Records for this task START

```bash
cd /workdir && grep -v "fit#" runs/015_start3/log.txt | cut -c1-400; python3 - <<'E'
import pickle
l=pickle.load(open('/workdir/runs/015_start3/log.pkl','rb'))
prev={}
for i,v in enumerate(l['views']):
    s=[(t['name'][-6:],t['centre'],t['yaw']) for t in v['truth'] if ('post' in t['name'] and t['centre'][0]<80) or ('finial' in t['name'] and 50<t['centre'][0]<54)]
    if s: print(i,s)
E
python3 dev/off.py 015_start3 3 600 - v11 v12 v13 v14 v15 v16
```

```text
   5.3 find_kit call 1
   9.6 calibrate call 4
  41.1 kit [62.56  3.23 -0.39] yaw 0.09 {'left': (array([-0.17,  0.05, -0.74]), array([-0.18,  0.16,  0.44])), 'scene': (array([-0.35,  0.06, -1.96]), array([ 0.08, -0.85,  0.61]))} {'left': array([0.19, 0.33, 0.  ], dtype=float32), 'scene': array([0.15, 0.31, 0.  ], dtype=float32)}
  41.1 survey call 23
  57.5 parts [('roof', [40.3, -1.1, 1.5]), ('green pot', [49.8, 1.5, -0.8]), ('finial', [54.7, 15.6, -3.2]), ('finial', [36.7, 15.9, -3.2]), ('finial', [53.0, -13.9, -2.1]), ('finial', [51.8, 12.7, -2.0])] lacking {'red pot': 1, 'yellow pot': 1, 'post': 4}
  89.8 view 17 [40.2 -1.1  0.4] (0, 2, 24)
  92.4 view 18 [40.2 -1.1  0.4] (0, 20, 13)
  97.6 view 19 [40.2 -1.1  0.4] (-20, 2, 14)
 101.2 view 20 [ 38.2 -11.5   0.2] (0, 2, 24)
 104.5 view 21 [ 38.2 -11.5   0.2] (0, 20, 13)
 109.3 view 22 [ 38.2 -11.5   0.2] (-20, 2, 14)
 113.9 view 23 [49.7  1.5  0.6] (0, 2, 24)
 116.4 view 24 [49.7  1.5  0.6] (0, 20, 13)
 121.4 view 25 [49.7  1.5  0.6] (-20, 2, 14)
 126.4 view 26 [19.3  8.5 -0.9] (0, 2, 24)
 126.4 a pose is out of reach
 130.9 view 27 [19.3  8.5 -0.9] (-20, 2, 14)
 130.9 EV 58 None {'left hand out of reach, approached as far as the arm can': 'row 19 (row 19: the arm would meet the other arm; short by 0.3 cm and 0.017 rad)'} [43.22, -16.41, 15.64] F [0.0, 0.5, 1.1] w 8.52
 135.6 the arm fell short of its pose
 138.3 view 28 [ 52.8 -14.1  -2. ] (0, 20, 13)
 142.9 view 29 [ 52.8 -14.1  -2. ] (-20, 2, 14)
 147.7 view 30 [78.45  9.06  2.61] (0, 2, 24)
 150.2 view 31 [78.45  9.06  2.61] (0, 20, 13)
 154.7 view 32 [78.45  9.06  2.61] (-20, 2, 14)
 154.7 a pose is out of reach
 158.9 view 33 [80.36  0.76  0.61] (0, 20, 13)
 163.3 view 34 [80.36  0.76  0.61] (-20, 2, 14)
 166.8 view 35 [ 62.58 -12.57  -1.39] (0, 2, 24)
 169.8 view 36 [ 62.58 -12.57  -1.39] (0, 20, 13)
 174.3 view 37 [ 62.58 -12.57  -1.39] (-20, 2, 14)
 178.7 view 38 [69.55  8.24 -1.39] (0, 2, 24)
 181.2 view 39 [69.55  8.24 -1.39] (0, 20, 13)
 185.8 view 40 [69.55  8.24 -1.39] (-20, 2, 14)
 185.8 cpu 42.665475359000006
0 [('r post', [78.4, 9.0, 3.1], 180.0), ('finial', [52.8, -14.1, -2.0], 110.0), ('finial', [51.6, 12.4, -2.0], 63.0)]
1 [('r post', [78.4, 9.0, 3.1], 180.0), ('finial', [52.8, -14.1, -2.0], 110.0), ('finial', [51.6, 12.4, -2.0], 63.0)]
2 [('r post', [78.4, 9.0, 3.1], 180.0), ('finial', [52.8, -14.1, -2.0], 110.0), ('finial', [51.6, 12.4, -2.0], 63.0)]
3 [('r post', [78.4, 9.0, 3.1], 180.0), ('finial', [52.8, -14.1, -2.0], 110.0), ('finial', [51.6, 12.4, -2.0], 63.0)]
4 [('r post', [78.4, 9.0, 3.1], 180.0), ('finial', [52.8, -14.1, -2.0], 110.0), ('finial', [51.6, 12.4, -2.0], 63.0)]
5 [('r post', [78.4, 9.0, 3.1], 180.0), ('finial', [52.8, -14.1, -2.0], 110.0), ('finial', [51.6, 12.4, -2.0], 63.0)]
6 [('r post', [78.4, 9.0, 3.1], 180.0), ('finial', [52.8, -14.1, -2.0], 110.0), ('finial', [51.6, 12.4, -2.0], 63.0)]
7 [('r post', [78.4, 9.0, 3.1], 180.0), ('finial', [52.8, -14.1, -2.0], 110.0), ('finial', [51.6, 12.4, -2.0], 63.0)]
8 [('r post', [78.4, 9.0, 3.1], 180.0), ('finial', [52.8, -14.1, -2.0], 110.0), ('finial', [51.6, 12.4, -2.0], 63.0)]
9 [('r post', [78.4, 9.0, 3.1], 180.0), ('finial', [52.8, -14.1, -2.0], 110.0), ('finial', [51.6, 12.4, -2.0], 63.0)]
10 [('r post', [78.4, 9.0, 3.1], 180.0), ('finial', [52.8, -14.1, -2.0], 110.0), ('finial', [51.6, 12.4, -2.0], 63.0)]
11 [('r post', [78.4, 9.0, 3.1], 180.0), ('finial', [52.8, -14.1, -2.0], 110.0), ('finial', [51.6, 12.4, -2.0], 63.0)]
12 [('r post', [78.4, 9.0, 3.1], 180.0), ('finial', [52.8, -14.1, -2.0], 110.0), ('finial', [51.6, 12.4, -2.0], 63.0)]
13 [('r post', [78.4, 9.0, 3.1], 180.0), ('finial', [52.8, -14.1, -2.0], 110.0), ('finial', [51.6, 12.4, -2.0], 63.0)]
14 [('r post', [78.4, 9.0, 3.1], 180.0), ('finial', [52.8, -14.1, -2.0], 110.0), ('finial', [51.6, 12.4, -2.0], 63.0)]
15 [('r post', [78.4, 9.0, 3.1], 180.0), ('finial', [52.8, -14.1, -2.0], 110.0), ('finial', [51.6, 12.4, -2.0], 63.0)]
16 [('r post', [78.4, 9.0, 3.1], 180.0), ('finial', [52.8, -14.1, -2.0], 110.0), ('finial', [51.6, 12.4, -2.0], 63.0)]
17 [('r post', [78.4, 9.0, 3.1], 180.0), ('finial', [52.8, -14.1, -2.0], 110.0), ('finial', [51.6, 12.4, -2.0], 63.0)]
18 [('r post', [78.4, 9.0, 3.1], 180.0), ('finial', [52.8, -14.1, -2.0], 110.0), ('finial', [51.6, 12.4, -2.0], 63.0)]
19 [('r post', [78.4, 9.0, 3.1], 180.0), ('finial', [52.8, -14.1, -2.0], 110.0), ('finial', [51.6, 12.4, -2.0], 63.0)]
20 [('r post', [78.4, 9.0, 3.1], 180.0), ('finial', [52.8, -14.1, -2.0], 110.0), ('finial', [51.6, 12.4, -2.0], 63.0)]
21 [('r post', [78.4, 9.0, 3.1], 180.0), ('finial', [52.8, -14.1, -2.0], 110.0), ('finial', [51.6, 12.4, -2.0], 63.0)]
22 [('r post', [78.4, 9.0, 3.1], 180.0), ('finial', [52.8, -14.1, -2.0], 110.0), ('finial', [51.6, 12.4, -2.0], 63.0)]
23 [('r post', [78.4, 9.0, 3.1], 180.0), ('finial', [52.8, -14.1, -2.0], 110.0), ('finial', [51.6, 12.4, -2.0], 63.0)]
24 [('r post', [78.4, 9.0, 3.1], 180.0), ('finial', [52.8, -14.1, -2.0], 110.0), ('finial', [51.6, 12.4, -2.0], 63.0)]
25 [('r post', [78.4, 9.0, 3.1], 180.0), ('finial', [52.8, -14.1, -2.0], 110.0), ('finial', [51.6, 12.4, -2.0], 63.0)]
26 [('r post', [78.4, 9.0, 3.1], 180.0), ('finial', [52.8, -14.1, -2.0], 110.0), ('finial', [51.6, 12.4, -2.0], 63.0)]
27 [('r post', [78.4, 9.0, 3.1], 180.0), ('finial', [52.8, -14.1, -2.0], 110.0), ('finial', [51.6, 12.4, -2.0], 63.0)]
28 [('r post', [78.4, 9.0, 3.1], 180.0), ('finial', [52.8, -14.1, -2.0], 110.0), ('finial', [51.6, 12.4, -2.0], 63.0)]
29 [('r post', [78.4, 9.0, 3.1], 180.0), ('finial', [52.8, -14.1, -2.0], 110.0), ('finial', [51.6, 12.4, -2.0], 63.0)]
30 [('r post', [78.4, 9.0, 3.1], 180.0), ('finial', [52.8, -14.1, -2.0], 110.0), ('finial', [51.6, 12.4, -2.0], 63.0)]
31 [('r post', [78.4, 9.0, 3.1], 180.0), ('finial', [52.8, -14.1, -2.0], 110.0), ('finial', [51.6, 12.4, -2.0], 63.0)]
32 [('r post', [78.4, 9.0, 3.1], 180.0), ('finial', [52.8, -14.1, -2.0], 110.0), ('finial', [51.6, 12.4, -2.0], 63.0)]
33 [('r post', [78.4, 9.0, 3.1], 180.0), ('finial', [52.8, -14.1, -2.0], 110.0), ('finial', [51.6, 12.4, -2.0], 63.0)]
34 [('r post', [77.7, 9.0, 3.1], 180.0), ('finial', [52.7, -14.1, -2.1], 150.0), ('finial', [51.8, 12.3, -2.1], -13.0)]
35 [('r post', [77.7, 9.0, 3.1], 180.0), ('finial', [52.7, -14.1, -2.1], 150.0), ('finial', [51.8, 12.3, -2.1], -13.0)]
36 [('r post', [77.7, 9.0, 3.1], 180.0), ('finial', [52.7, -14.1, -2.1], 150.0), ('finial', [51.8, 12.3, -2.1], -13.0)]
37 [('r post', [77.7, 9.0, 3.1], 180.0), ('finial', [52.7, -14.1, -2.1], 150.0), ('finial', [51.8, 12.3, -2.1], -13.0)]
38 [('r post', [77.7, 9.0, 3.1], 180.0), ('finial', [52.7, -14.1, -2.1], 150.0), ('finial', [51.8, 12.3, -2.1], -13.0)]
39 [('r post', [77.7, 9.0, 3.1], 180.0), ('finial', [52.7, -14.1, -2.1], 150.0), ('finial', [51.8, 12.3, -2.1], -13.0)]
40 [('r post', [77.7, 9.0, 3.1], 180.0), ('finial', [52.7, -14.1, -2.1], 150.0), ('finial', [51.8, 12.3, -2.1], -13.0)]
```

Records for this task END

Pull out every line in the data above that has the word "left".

  41.1 kit [62.56  3.23 -0.39] yaw 0.09 {'left': (array([-0.17,  0.05, -0.74]), array([-0.18,  0.16,  0.44])), 'scene': (array([-0.35,  0.06, -1.96]), array([ 0.08, -0.85,  0.61]))} {'left': array([0.19, 0.33, 0.  ], dtype=float32), 'scene': array([0.15, 0.31, 0.  ], dtype=float32)}
 130.9 EV 58 None {'left hand out of reach, approached as far as the arm can': 'row 19 (row 19: the arm would meet the other arm; short by 0.3 cm and 0.017 rad)'} [43.22, -16.41, 15.64] F [0.0, 0.5, 1.1] w 8.52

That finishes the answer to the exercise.